Single by Doris Day
- B-side: "Put 'Em in a Box, Tie 'Em With a Ribbon"
- Released: 1947
- Genre: Traditional pop
- Label: Columbia
- Composer: Jule Styne
- Lyricist: Sammy Cahn

= It's Magic =

"It's Magic" is a popular song written by Jule Styne, with lyrics by Sammy Cahn, published in 1947. They wrote the song for Doris Day in her Warner Brothers film debut, Romance on the High Seas (retitled It's Magic in the United Kingdom, after the song). In the autumn of 1948 Vic Damone, Tony Martin, Dick Haymes, Gordon MacRae and Sarah Vaughan all charted on Billboard magazine charts with versions of the song, but none as successfully as Day's recording. "It's Magic" received an Academy Award nomination for Best Song, but in March 1949 lost to "Buttons and Bows" by Jay Livingston and Ray Evans.

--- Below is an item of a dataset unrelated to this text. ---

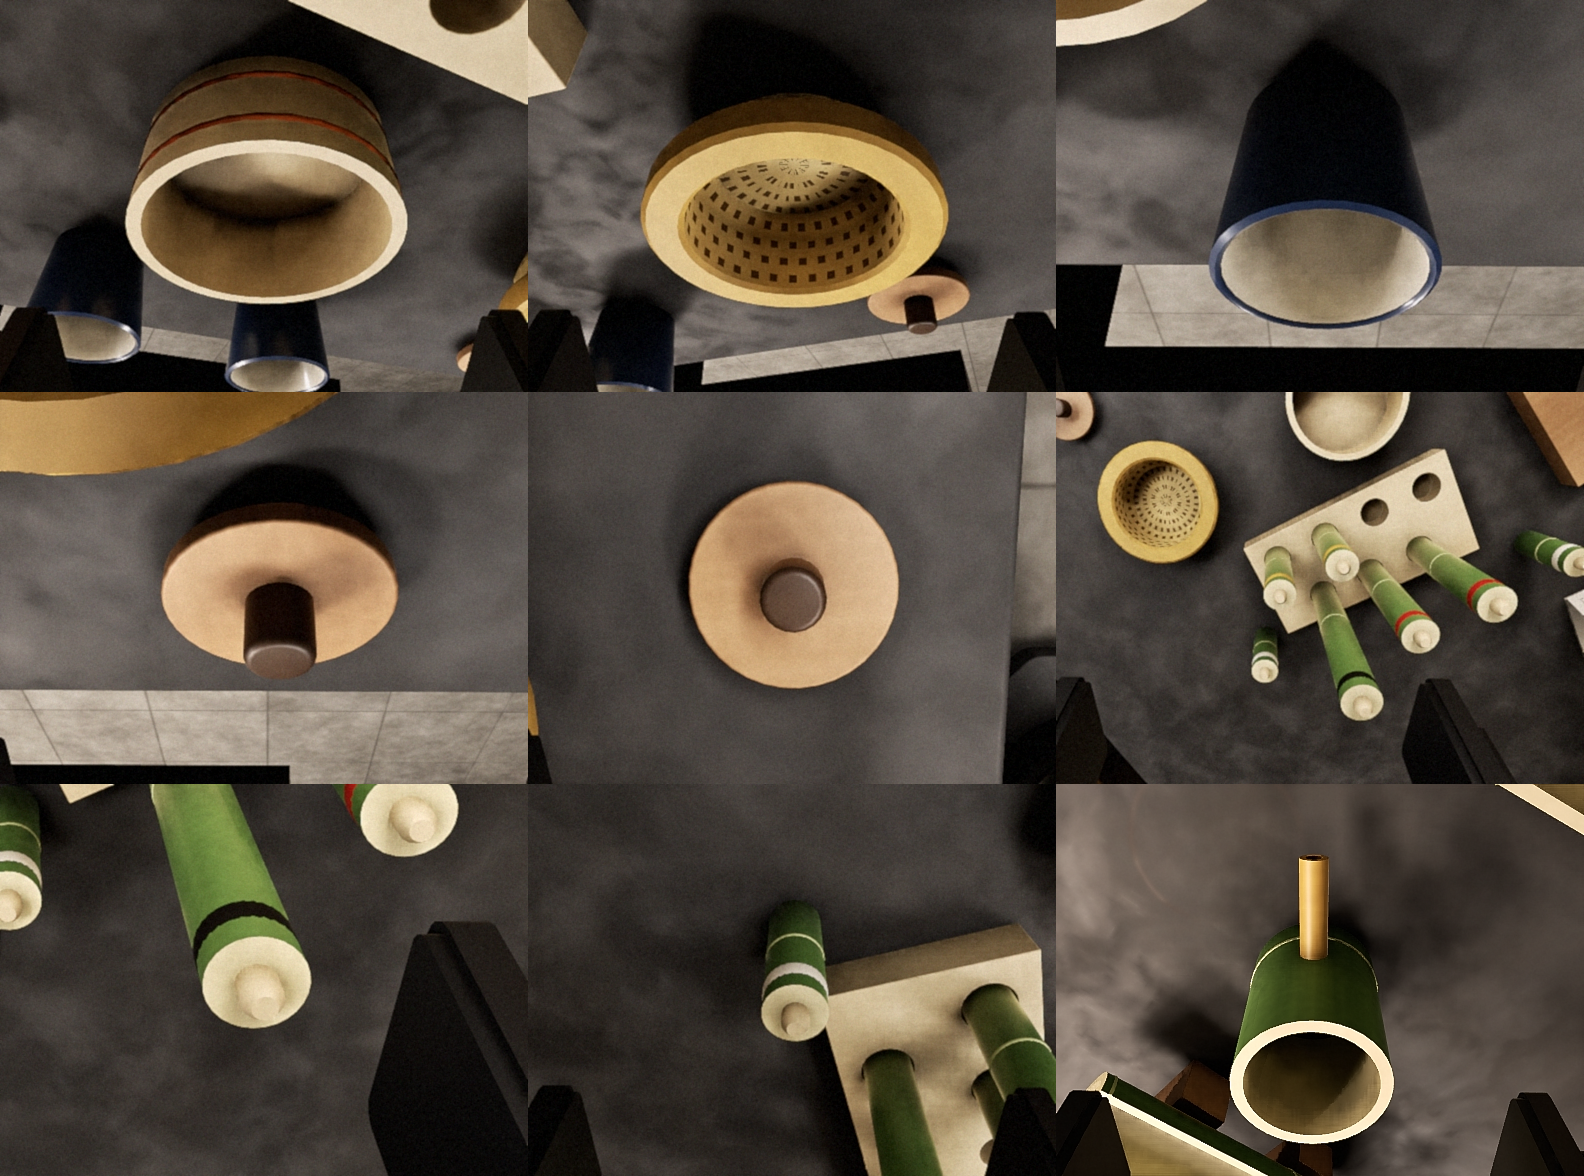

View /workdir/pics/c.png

In 1952, Day made the song the theme of her Hollywood radio series, The Doris Day Show.

==Recordings==
- The Doris Day recording was released by Columbia Records as catalog number 38188. In September 1948 the single peaked at no. 2 on Billboard's Retail Record Sales chart during a 21-week run.
- The Tony Martin recording was released by RCA Victor Records as catalog number 20-2862. The recording spent 13 weeks on the Billboard chart, peaking at position no. 11.
- The Dick Haymes recording was released by Decca Records as catalog number 23826. The recording spent 18 weeks on the Billboard chart, peaking at position no. 9.
- The Gordon MacRae recording was released by Capitol Records as catalog number 15072. The recording spent 17 weeks on the Billboard chart, peaking at position no. 9.
- The Sarah Vaughan recording was released by Musicraft Records as catalog number 557. The recording spent two weeks on the Billboard chart, peaking at position no. 29. It appeared on the EP The Divine Sarah Sings (1954).
- In 1949, the song was featured on a selection of songs from the film It's Magic (the UK title for Romance on the High Seas) recorded by Peter Yorke and his Concert Orchestra, with vocals by Steve Conway, and issued by Columbia. The same year, a version of the song by Geraldo and his Orchestra, with vocals by Denny Vaughan, was released by Parlophone.
- Beverly Kenney recorded the song in 1958 for her album Beverly Kenney Sings for Playboys.
- Dinah Washington recorded the song in 1959 for her album What a Diff'rence a Day Makes!.
- Keely Smith recorded it in 1959 for her Capitol album, Swingin' Pretty, arranged and conducted by Nelson Riddle.
- Shirley Bassey recorded the song in 1963 for her EP In Other Words....
- In 2010, Australian singer Melinda Schneider recorded the song for her Doris Day tribute album Melinda Does Doris.
- Barbara Lewis recorded the song in 1965, and it was included in her album of the same name.
- In 1962, The Platters, with Sonny Turner singing lead, released it as a single. It reached 95 on the Billboard chart. It was also featured on their 1961 album Song for the Lonely.
- Eddi Reader recorded the song for her 2009 album Love Is the Way.
- It is the title cut to the 2013 album It's Magic - The songs of Sammy Cahn recorded by Steve Tyrell, featuring a saxophone solo by David Mann.
- To celebrate the one hundredth birthday of Sammy Cahn, a 2013 album was released featuring an ensemble of vocalists and jazz combo for the CD, It's Magic.
- Frank Sinatra has at least one well-known version of the song recorded.
- Eric Dolphy recorded an instrumental version of the song in December 1960, for his album Far Cry which was released in 1962.

==Other film versions==
- As it was part of the Warner studio music catalog, Bugs Bunny parodied the song in the 1951 Looney Tunes cartoon Rabbit Every Monday, with several verses beginning with "Carrots are divine...You get a dozen for a dime. It's magic." In his 1953 Warner Brothers cartoon Robot Rabbit, Bugs reprised this parody with a shorter version. In a later short, 1963's Transylvania 6-5000, Bugs hums/sings the melody, inserting magic words that he acquired from a book and unknowingly causing troublesome transformations in the short's antagonist, Count Bloodcount.
- The 1967 motion picture The Cool Ones featured Mrs. Miller doing a rock-flavored version of the song.